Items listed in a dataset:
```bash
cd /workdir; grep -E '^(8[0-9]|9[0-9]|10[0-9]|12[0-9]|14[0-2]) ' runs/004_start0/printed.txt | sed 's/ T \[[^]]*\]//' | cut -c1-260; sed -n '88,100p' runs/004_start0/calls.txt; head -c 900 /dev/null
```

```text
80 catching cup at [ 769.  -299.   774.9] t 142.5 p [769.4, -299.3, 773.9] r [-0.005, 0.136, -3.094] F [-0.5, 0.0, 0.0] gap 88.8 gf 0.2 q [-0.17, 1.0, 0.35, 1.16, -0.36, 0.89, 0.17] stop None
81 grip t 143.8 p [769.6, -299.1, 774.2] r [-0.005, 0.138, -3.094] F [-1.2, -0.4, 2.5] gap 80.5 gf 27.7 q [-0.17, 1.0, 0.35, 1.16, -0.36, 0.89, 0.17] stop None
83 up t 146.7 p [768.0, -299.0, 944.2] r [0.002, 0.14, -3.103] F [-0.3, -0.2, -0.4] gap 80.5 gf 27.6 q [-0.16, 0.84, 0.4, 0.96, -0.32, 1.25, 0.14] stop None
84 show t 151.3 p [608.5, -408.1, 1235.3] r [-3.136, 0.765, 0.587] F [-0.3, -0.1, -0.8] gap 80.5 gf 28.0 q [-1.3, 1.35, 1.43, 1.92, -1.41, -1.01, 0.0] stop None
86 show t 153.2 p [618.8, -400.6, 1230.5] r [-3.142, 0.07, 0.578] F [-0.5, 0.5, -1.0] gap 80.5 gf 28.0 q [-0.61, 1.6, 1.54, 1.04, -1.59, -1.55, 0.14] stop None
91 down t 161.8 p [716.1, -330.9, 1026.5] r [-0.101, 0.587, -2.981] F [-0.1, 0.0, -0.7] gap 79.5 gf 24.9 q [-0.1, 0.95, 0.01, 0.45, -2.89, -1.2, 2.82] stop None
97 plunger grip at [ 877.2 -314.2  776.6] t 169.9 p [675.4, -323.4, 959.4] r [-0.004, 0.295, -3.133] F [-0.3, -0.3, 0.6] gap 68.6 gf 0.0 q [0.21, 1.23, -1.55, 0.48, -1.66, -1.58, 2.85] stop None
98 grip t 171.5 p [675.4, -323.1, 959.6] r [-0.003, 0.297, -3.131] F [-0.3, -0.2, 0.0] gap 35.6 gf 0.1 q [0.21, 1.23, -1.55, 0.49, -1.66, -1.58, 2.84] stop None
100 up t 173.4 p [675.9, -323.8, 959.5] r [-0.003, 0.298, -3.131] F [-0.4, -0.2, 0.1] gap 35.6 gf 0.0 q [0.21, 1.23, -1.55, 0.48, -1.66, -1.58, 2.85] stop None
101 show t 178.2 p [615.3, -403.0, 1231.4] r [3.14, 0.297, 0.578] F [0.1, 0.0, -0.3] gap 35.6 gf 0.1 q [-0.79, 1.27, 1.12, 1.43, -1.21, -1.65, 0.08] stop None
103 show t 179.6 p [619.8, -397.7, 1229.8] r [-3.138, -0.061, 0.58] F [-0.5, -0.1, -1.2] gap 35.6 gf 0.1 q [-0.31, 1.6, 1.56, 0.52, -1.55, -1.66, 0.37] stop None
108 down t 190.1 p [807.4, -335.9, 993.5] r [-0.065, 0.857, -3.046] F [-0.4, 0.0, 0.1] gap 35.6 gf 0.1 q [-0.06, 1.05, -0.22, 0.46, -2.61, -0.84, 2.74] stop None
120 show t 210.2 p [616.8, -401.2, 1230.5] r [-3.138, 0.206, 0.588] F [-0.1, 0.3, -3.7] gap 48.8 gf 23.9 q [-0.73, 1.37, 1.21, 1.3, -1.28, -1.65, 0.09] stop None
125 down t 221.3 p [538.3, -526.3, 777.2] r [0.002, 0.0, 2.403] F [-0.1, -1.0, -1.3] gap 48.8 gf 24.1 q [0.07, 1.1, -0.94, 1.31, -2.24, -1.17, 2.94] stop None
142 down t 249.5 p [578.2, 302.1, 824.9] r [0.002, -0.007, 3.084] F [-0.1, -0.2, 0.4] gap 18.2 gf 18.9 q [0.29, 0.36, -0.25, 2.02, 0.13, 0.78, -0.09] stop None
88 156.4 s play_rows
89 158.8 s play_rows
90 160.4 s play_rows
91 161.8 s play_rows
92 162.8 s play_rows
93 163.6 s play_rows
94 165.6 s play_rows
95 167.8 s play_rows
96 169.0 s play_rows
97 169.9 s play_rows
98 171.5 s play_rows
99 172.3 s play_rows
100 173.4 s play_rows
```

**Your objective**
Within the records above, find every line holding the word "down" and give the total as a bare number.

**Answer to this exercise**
4